LE DRAME DE L'INFORMEL

L'informel limite l’accumulation du capital humain, nécessaire à tout développement.

Un atelier clandestin de confection textile inondé, mettant à mort au moins 24 personnes, a mis à nu, sur le passage de pluies abondantes, l’un des dysfonctionnements les plus manifestes de notre économie: le secteur dit informel. Cupidité, mentalité véreuse et exploitation de la misère mettent malheureusement à mal les efforts de nombre d’entreprises citoyennes qui consentent à se dévouer pour un semblant de développement socio-économique dans le Royaume. Force est de constater, que ce secteur non structuré persiste à freiner l’ardeur du bienfaire pour le bienêtre social.

Rappelons que le secteur textile représente la première source de travail dans le pays, car il est à l’origine de 190 000 emplois au Maroc. Un secteur qui, depuis longtemps est en crise. Et pas seulement à cause de la pandémie du coronavirus. Un secteur, dont une bonne partie de ses entreprises ne répond pas aux exigences de sécurité et d’hygiène au travail, rendant les conditions de travail, de celles et de ceux qui y ont trouvé refuge, des plus lamentables.

Ce nouveau drame remet, encore une fois, au-devant de la scène le danger que font peser les unités de production informelles sur la vie des travailleurs et de la population.
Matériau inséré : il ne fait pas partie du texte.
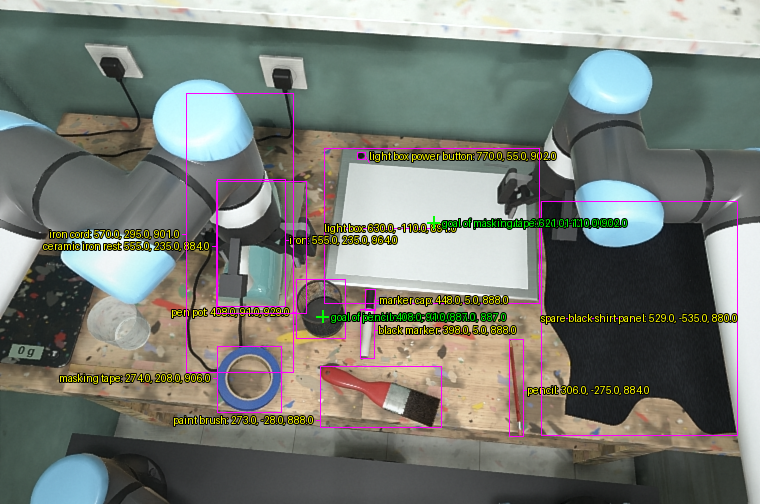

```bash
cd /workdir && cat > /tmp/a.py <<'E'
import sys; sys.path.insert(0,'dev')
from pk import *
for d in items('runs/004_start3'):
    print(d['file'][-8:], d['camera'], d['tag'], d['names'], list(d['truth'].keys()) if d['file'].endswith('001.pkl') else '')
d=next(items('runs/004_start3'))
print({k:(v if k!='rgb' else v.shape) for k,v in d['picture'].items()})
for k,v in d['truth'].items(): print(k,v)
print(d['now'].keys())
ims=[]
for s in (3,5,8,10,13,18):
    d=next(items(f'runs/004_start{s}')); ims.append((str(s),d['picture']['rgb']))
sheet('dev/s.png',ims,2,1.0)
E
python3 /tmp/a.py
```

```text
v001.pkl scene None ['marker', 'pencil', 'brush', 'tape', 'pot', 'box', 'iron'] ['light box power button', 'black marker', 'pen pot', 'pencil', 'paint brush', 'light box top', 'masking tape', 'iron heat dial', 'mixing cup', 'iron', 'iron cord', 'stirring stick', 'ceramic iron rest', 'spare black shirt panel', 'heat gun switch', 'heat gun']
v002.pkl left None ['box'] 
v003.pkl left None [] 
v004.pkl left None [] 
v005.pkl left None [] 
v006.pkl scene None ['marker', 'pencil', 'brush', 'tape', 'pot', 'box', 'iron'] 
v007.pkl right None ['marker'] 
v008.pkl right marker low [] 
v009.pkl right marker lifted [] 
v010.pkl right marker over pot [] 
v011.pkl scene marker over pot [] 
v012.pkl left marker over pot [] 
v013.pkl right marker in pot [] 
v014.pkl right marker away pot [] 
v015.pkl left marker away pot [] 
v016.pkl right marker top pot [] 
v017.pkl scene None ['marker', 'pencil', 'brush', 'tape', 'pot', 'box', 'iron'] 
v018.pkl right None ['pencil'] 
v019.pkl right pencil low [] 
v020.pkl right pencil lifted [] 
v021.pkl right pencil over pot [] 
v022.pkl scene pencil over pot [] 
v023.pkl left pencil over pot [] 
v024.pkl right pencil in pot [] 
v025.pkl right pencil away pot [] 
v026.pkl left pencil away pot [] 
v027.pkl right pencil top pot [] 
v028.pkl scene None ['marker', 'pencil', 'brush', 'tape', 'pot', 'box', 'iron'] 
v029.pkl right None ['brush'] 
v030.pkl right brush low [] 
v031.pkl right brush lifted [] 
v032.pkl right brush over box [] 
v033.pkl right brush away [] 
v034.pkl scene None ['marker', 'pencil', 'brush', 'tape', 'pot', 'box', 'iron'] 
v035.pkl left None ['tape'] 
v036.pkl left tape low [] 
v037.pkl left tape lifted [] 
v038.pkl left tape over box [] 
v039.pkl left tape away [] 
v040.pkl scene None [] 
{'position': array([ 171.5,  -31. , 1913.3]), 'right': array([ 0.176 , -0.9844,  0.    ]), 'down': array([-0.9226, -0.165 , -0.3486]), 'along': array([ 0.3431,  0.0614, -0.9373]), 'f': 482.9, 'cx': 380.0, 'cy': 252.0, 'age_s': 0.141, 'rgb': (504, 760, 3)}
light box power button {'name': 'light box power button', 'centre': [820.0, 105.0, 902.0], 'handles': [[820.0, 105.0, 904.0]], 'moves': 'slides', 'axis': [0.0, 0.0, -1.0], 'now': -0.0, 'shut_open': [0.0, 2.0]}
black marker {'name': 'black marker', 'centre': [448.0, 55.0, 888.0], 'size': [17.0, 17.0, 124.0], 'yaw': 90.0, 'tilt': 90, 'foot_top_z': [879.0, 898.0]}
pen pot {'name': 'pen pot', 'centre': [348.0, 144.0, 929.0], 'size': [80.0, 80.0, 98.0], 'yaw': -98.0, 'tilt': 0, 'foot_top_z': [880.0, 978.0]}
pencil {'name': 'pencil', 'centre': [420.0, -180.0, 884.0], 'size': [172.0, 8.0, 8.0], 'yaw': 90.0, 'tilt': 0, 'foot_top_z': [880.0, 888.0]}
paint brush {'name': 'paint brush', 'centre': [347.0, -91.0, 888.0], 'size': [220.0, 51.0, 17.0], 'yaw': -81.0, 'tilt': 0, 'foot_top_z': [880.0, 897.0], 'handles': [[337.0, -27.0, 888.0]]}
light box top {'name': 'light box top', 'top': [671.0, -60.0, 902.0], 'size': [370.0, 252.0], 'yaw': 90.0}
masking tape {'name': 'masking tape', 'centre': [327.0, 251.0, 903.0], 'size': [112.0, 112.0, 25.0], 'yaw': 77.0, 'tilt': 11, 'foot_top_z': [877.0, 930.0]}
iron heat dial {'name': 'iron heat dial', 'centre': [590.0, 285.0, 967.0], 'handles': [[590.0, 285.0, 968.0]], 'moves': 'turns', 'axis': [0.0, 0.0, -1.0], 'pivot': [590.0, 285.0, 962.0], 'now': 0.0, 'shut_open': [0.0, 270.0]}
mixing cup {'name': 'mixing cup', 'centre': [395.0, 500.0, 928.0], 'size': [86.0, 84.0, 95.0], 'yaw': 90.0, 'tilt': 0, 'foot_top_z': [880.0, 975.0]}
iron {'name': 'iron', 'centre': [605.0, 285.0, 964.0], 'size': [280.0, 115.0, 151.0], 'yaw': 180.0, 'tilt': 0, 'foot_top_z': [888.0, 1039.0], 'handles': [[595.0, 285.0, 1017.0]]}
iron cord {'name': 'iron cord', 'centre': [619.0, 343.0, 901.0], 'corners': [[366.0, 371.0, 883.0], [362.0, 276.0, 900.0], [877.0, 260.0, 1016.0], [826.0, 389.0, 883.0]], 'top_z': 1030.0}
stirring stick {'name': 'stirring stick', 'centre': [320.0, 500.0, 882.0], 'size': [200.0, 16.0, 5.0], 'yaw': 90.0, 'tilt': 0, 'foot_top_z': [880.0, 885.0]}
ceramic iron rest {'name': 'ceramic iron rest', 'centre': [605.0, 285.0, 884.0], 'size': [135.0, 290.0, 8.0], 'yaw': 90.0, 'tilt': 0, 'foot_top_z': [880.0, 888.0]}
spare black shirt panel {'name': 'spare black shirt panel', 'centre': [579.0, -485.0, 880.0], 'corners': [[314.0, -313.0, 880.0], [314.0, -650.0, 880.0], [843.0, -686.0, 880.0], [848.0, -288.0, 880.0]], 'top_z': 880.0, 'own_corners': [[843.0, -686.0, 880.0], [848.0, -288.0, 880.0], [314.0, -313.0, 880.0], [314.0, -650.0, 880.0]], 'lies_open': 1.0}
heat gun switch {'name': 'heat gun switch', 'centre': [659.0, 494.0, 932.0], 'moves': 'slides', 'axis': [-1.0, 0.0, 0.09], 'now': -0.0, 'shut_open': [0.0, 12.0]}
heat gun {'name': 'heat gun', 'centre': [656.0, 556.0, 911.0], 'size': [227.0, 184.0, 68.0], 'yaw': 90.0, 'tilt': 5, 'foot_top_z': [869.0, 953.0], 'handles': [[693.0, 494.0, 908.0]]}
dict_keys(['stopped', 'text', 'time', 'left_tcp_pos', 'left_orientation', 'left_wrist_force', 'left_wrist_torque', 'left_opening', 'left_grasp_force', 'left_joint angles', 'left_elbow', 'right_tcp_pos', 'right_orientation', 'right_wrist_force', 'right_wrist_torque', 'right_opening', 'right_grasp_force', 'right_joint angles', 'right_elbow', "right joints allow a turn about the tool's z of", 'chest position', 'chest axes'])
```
Il rappelle entre autres la triste affaire Rosamor survenue en 2008. Soit autant de drames qui ont poussé certaines centrales syndicales marocaines de mettre en exergue la détérioration réelle et continue des conditions et relations de travail autant dans ce secteur dit inorganisé que dans celui dit organisé.

Jusqu’au patronat qui, pour sa part, n’a de cessé de crier haut et fort que des fleurons de l’industrie marocaine disparaissent du paysage, faute de rentabilité et de compétitivité ou à cause de la concurrence déloyale et consécutive de l’informel. Ajoutant le fait sous-jacent que de plus en plus d’entreprises glissent du secteur formel vers l’informel.
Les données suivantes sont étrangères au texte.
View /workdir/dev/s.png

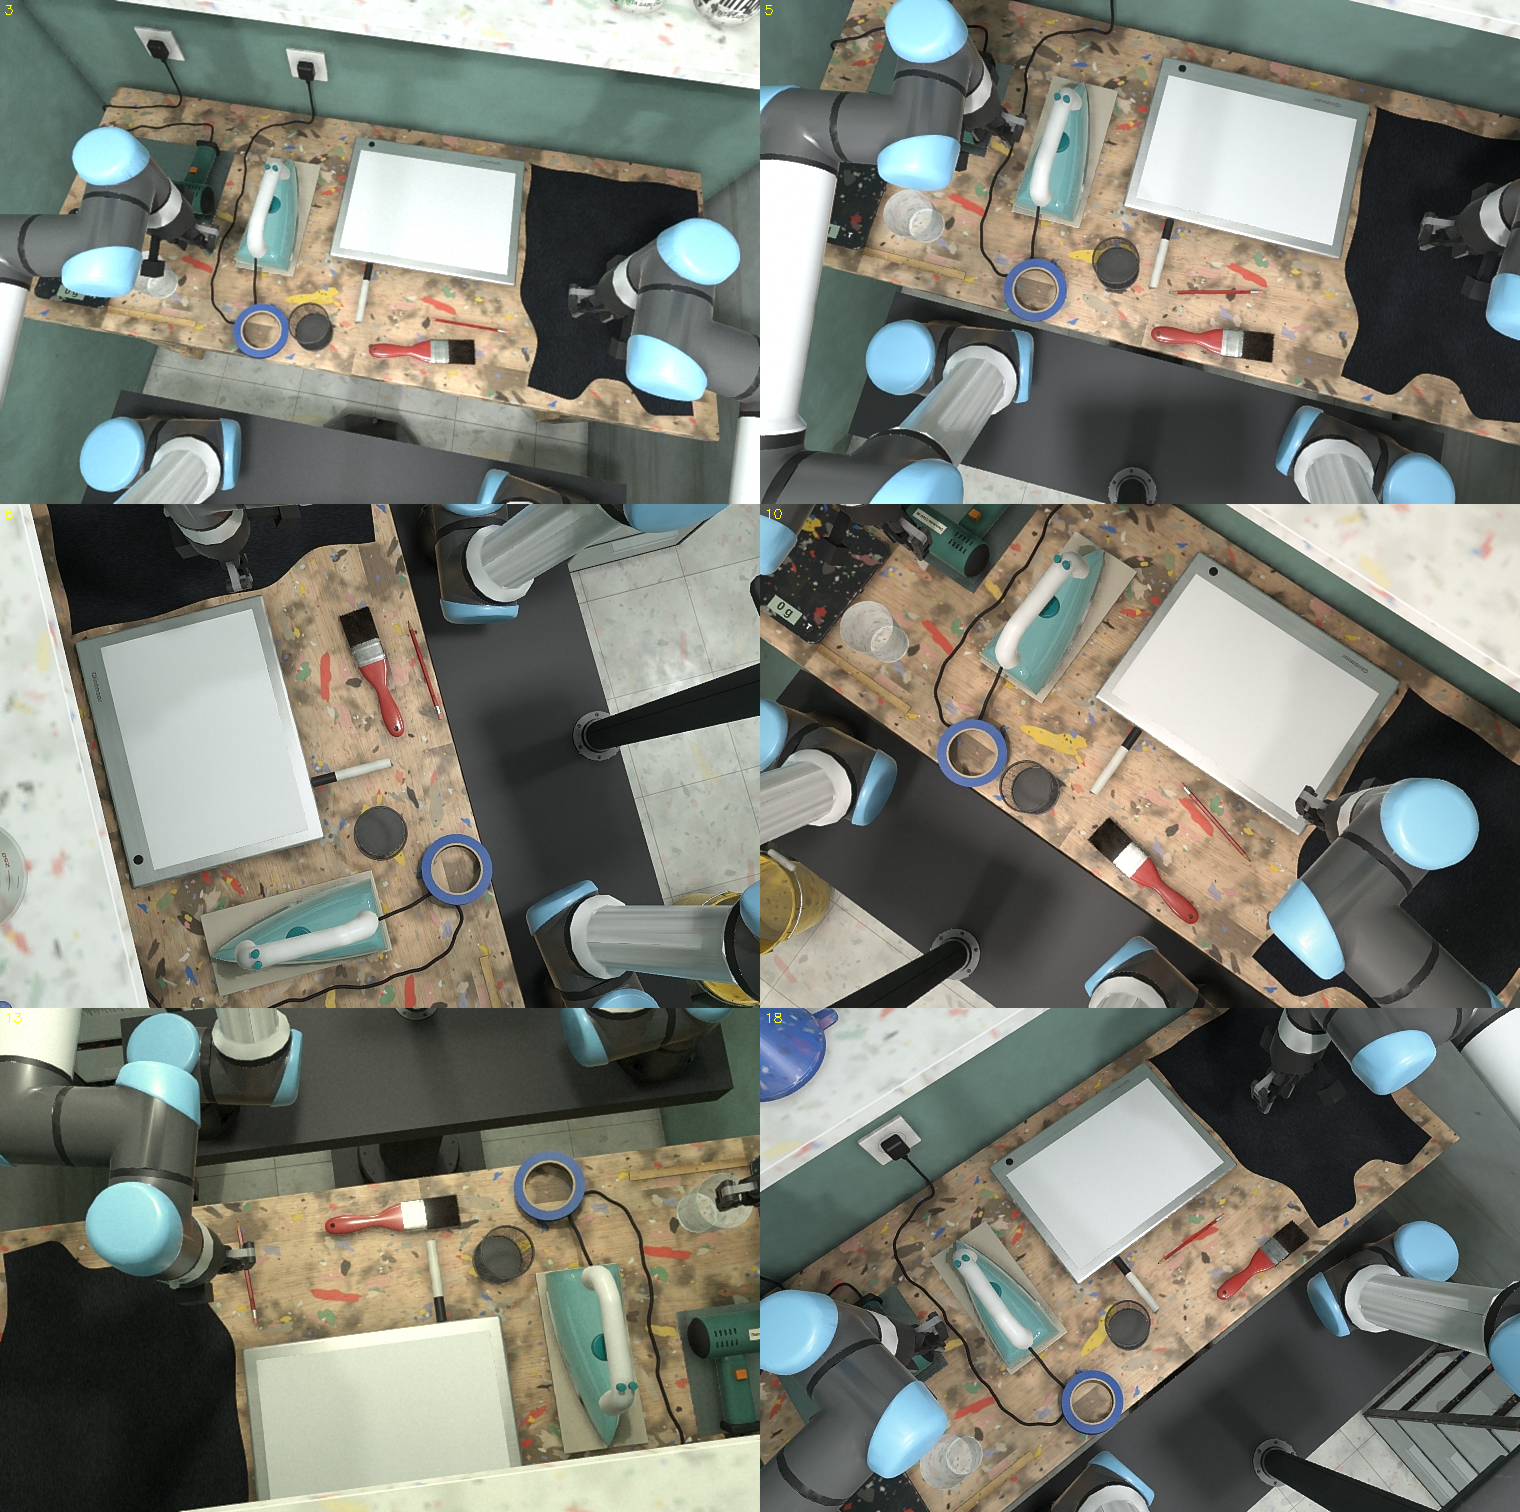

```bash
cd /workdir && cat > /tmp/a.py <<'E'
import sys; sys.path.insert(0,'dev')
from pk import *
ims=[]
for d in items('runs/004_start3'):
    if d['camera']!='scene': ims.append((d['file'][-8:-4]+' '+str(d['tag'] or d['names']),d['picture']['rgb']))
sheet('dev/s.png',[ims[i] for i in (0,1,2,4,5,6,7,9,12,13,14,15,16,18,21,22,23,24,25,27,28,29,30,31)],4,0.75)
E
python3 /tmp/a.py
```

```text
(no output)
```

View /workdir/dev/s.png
En effet, pour le patronat, l’économie informelle exerce un impact négatif sur le développement de l’économie formelle dans son ensemble. Les opérateurs économiques s’inquiétant de plus en plus de ses effets catastrophiques sur l’évolution de structure du tissu industriel et sur la taille critique difficilement atteignable limitant l’amélioration de la productivité.

Conséquence: la perte de rentabilité des acteurs de l’économie formelle limite autant leur effort d’investissement et d’innovation que leur capacité à s’adresser de nouveaux marchés. Soit autant de facteurs qui obèrent le potentiel de croissance économique et qui viennent s’ajouter aux impacts et autres effets néfastes des grandes poches d’activités informelles sur l’économie? À commencer par la fragilité de l’emploi, la précarité des travailleurs, l’absence de filets ou de protection sociale, l’évasion fiscale.

Puisqu’il n’est possible d’éradiquer ce fléau économique et social, nous dit-on, faut-il, alors, rester les mains croisées ou chercher d’autres pistes pour réduire le poids de l’informel dans l’économie en s’inspirant d’expériences réussies menées à l’international ?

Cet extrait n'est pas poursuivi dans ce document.